Oh, and yeah, my sister is texting me the whole time telling me about her grief over mum and how she’s pissed that our other sister who has done next to nothing will be getting an inheritance.
I know it’s only $10. I know it’s not a big deal. Hell, maybe that person really needed $10 on their transit card. And on any other day, the car not starting and the whole transit machine screwup would have me laughing. But missing an important audition and it was not my fault, that made me feel powerless. I’m already an actor, how much more powerless do I need to be? If everything had gone the way it should have, I would have had my audition, I would have done my thing and if I had not gotten it, I would not have felt that bad. I would have moved on, just another day in the life of an actor. Now it’s an albatross.
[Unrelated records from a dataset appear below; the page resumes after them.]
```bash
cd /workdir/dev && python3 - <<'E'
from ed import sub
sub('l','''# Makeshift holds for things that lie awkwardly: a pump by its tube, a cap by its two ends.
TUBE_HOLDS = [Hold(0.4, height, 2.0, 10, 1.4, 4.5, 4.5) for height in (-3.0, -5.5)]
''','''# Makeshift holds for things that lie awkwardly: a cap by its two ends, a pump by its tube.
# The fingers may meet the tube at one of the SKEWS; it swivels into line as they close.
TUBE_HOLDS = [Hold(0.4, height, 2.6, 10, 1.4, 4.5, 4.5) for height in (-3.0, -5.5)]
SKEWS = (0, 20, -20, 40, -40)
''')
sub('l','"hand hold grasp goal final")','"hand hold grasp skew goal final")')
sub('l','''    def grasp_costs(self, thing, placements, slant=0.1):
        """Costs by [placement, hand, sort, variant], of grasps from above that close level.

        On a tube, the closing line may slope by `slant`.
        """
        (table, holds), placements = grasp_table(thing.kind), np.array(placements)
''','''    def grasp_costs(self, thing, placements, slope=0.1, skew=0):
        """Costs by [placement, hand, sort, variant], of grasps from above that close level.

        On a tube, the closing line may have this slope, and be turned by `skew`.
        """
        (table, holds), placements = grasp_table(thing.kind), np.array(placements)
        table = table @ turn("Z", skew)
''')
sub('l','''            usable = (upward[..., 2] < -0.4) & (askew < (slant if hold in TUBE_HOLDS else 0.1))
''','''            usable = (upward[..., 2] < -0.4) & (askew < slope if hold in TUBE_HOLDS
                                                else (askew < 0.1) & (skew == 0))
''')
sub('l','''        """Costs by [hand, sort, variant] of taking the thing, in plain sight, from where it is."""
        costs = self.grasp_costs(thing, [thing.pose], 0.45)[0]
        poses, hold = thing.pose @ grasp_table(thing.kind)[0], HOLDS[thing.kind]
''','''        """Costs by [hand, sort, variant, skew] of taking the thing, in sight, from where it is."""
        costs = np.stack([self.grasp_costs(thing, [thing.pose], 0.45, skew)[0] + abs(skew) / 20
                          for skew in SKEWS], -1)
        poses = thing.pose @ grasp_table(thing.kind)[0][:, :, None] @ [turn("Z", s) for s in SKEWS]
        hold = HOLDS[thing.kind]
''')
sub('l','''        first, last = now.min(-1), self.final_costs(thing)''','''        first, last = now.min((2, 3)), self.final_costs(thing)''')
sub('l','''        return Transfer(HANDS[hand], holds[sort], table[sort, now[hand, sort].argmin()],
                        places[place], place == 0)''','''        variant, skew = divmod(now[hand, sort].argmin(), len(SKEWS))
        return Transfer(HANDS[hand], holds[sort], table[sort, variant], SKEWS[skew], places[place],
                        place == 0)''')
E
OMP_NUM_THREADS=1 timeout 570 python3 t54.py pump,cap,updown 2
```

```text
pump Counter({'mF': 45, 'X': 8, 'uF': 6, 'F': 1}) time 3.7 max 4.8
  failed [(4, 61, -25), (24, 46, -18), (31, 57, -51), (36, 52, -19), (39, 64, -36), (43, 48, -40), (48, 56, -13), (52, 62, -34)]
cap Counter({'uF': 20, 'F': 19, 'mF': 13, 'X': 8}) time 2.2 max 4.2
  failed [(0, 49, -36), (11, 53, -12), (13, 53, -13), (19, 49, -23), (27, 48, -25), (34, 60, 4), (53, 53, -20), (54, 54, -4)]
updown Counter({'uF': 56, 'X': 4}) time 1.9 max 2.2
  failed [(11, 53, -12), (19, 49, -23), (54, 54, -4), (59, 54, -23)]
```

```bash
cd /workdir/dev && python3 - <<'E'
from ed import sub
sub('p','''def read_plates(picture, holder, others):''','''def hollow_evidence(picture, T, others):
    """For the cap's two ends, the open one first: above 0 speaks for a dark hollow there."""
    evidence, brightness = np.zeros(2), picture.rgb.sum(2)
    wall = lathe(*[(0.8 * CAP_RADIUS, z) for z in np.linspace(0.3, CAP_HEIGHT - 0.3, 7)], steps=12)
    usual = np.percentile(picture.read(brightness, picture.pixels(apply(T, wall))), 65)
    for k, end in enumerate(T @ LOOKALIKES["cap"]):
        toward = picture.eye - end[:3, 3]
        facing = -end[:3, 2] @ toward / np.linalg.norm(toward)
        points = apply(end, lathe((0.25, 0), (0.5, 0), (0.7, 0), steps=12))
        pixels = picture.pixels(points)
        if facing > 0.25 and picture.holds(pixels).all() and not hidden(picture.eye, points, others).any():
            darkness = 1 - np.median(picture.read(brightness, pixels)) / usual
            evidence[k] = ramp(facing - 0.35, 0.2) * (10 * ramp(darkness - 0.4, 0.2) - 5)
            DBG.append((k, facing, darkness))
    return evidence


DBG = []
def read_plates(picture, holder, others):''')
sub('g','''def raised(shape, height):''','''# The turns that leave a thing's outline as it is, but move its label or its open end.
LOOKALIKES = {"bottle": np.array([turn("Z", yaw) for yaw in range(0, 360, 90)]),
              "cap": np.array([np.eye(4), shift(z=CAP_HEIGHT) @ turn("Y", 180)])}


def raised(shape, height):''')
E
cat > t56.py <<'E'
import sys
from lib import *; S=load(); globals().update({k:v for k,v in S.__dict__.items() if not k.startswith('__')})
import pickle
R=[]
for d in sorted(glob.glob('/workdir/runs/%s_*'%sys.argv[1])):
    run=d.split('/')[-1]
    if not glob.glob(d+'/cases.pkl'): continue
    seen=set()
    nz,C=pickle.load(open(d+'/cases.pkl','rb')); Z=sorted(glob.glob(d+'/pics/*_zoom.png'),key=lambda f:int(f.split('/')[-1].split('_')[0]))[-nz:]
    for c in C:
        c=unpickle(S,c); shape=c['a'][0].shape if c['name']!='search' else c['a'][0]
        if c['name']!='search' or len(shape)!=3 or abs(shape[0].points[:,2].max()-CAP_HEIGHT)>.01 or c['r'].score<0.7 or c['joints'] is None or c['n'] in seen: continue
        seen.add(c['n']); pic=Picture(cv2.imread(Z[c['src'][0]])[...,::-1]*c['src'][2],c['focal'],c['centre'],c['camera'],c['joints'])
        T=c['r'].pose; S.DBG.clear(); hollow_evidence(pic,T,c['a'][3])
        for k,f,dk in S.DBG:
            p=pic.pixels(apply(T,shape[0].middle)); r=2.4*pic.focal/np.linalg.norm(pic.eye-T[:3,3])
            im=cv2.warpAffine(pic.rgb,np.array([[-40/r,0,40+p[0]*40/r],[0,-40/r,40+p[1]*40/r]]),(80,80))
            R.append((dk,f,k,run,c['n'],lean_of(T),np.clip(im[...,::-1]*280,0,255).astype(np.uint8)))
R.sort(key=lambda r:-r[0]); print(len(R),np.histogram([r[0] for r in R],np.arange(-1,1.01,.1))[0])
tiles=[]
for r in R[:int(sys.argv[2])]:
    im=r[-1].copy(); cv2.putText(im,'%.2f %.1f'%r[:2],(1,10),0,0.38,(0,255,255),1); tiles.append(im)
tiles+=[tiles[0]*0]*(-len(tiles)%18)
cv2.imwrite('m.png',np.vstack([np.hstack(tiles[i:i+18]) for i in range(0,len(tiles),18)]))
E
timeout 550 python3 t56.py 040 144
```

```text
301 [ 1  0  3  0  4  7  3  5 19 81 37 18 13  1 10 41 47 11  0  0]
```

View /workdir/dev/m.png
I talk to my girlfriend again. I feel better. I text another friend to please hurry up and send me some encouragement cause I’m having a shitty day. I go into a restaurant 10 ft away from me and order a glass of wine (and of course, wait what seems to be an excruciatingly long time to get it) and an ahi tuna sandwich with fries. Too much bread and I’m bloated but it does the job. In the old days, my friend would have run to my side and we would have been laughing and drunk in an hour. But we’re mothers now and her daughter is at home recovering from a virus. I had to get my ass back home.
When I get home, I change, walk the dog for 5 minutes (sorry, pooch), and pick up the kid.
Now I have to say the evening improved (agent called with a promise of another audition which I will believe when it happens; received a couple of cheques in the mail, my kid wrote me a sweet note) but I just took to my bed early. I was just exhausted.
I realize there is no actual tragedy, nobody died, it was just a shitty day. Seriously, folks, don’t let your kids be actors.